Johnson & Johnson stoppe la commercialisation du robot anésthésiste Sedasys

Le géant pharmaceutique Johnson & Johnson avait bouleversé le monde de la santé en introduisant les premiers robots anesthésistes dans les hôpitaux. Faute de ventes, la firme américaine a annoncé mettre fin à la commercialisation de ce produit.

Le robot Sedasys (ou Système Personnalisé de Sédation assisté par ordinateur) avait pris la main sur des procédures banales mais non moins risquées et minutieuses : l’anesthésie des patients. Malgré un prix défiant toute concurrence, la vente des Sedasys de Johnson & Johnson peine à rencontrer la demande, pourtant autorisée par la Food and Drug Administration en 2013. Une opération de sédation par Sedasys revient à 200 dollars environ contre 2000 pour un anesthésiste en chair et en os.
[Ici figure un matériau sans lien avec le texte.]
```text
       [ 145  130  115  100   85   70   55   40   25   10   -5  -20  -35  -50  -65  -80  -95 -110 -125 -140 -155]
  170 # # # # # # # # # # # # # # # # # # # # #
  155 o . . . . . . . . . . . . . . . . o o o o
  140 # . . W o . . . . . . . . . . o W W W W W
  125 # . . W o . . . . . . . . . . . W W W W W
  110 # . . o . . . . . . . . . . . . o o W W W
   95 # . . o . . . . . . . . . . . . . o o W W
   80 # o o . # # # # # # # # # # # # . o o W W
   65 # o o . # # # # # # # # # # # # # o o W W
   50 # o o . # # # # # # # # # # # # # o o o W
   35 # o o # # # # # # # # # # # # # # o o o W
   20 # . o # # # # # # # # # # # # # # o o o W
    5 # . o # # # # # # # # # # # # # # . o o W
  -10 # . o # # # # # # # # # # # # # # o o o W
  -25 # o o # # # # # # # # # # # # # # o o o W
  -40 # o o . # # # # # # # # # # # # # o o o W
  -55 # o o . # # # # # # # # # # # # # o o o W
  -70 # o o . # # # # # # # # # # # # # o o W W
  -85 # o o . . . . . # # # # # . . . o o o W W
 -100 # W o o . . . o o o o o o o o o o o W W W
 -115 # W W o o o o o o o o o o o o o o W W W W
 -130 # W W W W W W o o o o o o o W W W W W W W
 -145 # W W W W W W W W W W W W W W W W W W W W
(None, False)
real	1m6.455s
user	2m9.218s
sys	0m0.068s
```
Mais face au lobbying de l’American Society of Anesthesiologists, la firme a dû se cantonner aux seules opérations de coloscopie ou d’oesophago-gastro-duodénoscopie. Très vite, le calcul devient beaucoup moins évident pour les hôpitaux. Sa seule mission étant d’administrer du propofol par intraveineuse dans les veines des patients âgés de plus de 18 ans. Son seul avantage étant qu’il peut détecter les signes de sursédation et agir en conséquence. En 2015, seuls quatre hôpitaux américains avaient recours à des Sedasys.

Sedasys medical anesthesis device

Selon un porte-parole d’Ethicon, filiale de Johnson & Johnson qui a supervisé la conception de Sedasys, l’entreprise retire le robot-anesthésiste de la vente pour se concentrer sur d’autres activités. Des activités plus lucratives sans doute, comme le projet de Verb Surgical, une start-up développée en partenariat avec Google. Le but ? Concevoir des robots pour assister les chirurgiens en fournissant des données précises en temps réel, sur l’évolution de l’état du patient notamment.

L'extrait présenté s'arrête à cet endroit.